Vingt-deux ans. Aujourd'hui j'ai vingt-deux ans et comme quelques trois jours par semaine depuis presque un an, je sers de lavabo sexuel à un homme infidèle à sa femme. Mais vous savez ce qui est le plus dérangeant ? Le plus dérangeant, c'est que je crois bien que je l'aime. A force de partager des nuits avec lui, j'ai pris goût à cette vie, à cette condition. Coucher avec les autres hommes ne m'est pas interdit, tant que je lui consacre trois nuits par semaine. Un vrai dilemme au départ qui s'est finalement transformé en routine. Nous partageons des tonnes de choses ensemble et notre relation a pris une toute autre tournure. Quelques mots. « Je t'aime... » un baiser dans le cou. C'est la descente en Enfer. Des tonnes de femmes doivent comprendre ce que je suis en train de vivre actuellement, je pense. J'espère.
Il se nomme Ethan et est directeur commercial dans une grande entreprise dont je tairais le nom.



“ CHAPITRE QUATRIEME „
RETROUVER LE DROIT CHEMIN EST PENIBLE & COMPLIQUE

Elles coulent et s'écrasent sur le sol. Elles coulent encore et toujours. Elles coulent et redoublent, rendant la scène plus maussade qu'elle ne l'est déjà. Le moins que l'on puisse dire, c'est que la ville a bien triste mine, inondée par la pluie torrentielle qui peu à peu gagne du terrain. Trois heures maintenant que ce fléau se déverse en continue, ne s'accordant pas de pause. Il ne doit pas être plus de sept heures du soir et voilà que le ciel nous donnerait bien vite l'impression d'avoir dépassé les vingt-deux heures. Les rues sont des plus calmes, les habitants ayant regagné leurs domiciles une bonne heure auparavant. Si l'homme même craint un simple rhume, alors que ferait-il s'il devait vivre en continue dehors, tel un animal, dans l'obligation même de chasser pour s'alimenter, luttant contre vents et tempêtes? Non, cette vie n'est pas envisageable pour un être humain, aussi téméraire puisse t-il être. Les arbres devant les bâtiments s'agitent et laissent parfois les branches fouetter les carreaux qui se trouvent à proximité. Les bourrasques s'engouffrent dans les portes, leur faisant faire d'étranges soubresauts à leur tour. Un peu plus et on pourrait associer ces intempéries à la saison d'hiver -et pourtant non, ce n'est encore que l'automne, bien qu'à cette allure, le manteau blanc ne tarderait certainement plus à recouvrir par surprise les hautes-plaines-. Si tu savais comme j'ai besoin de toi.

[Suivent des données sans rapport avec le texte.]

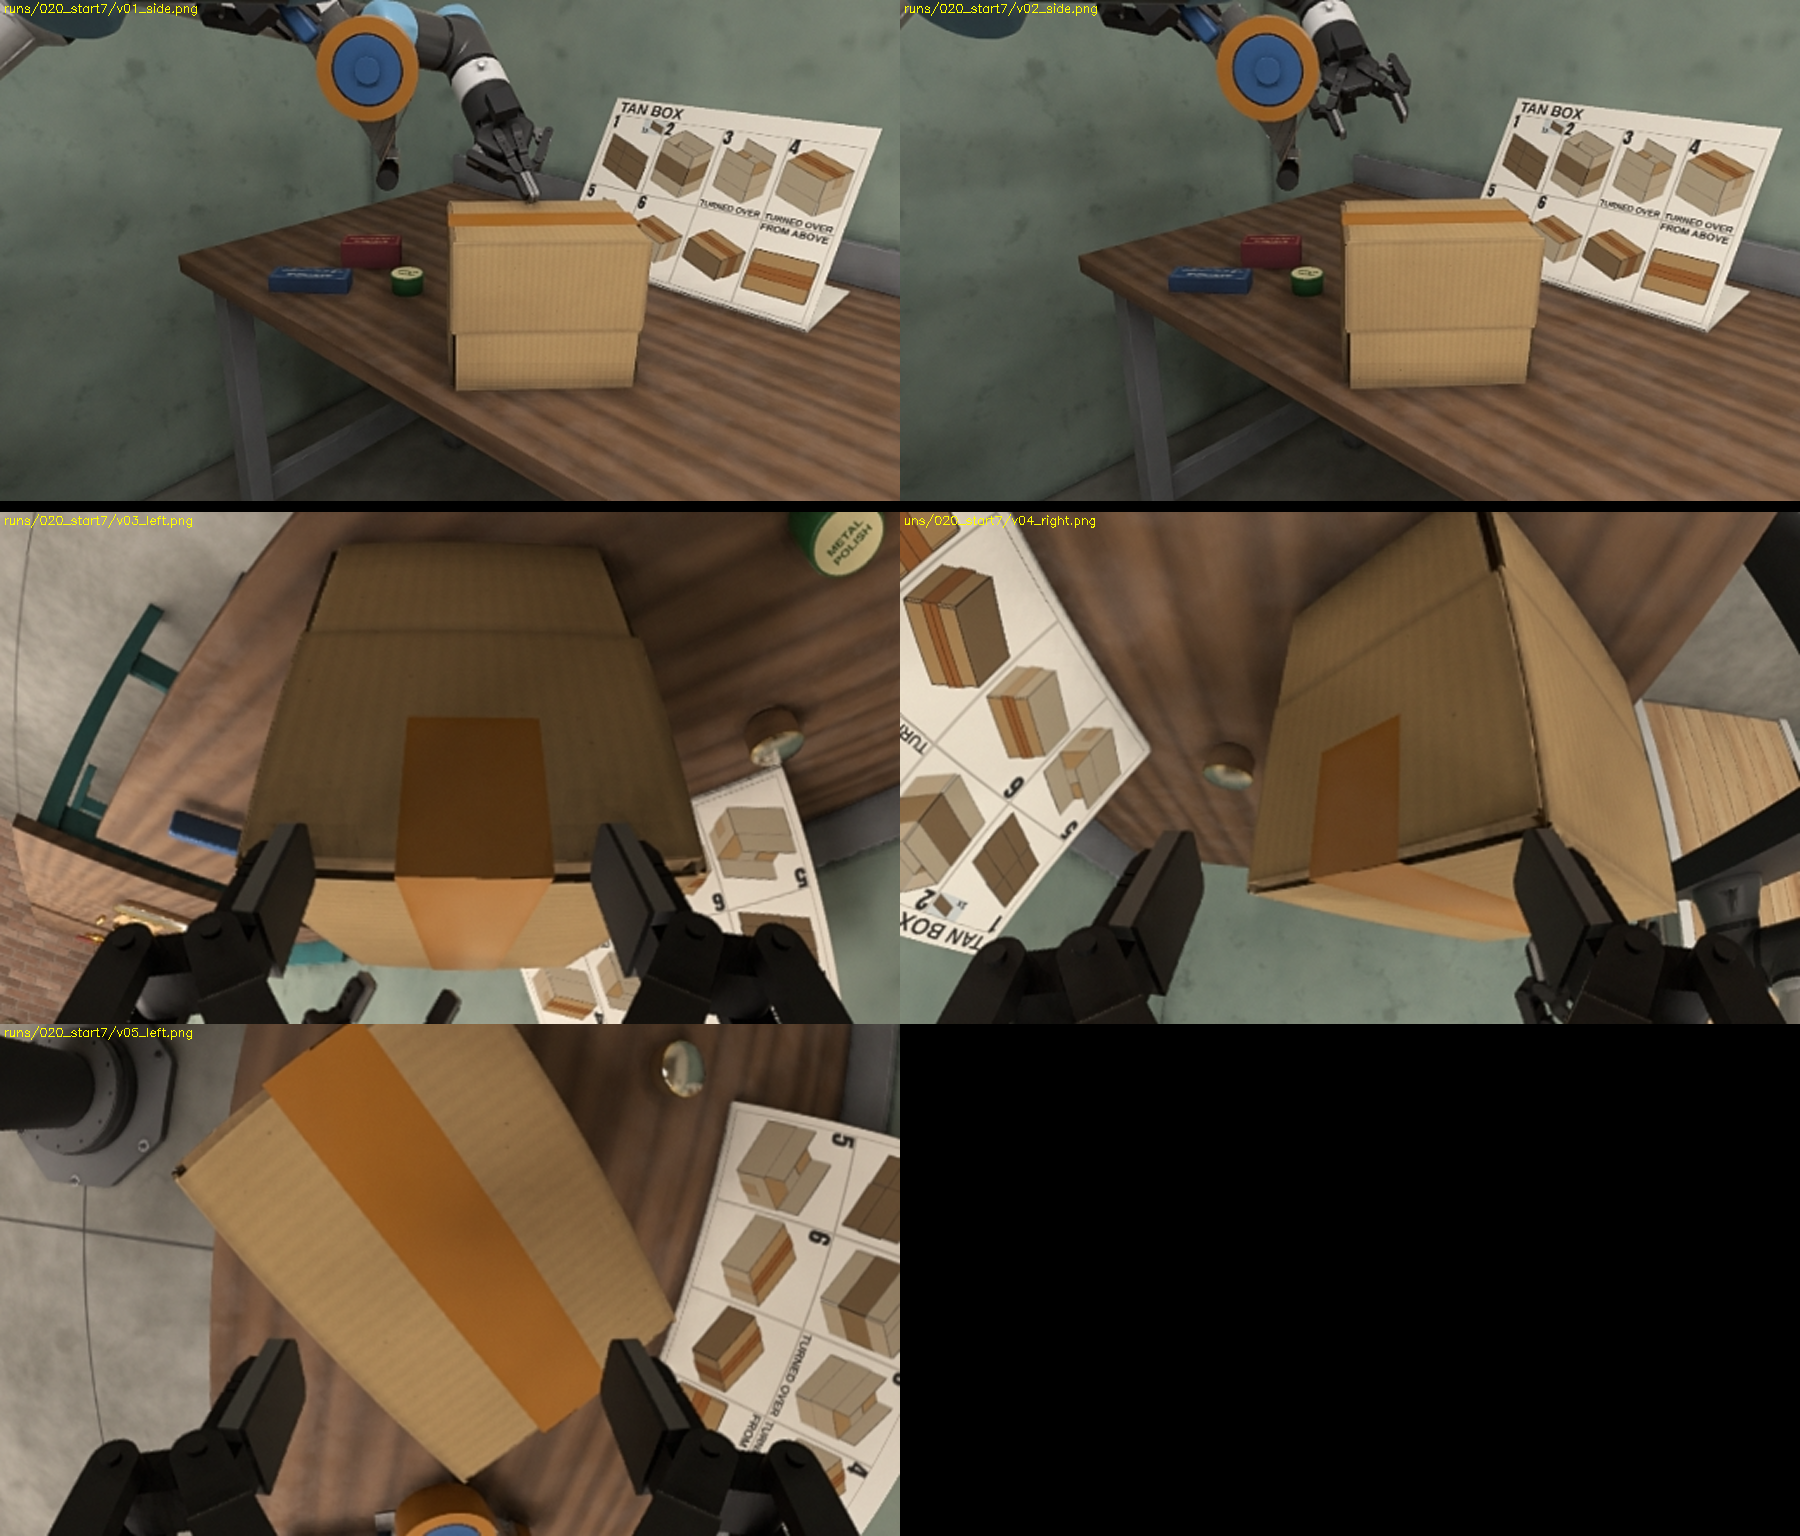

Aujourd'hui, je n'ai pas le droit de sortir, parce qu'ils appellent ça la semaine de sevrage. Pas de contact avec l'extérieur, donc pas de préoccupation à avoir. Il suffit juste de s'occuper, de tout faire pour ne pas penser à l'alcool. Passer d'une demie-bouteille de Whisky par jour à rien est assez compliqué pour moi. Pas de visite, pas d'apéritif, pas même de discussion avec les autres résidents: le simple fait de me retrouver ici est déjà une assez grande punition, pas la peine de m'encombrer l'esprit avec d'autres alcooliques. La thérapie dure un mois. Entre temps, je peux continuer à recevoir des cours via le courrier. Un miracle. Mais il était temps d'agir, l'alcool m'attaquant dangereusement et me faisant de plus en plus oublier. J'ai fait des choses plus ou moins graves en plus, à ce que j'ai cru comprendre. Un vrai calvaire.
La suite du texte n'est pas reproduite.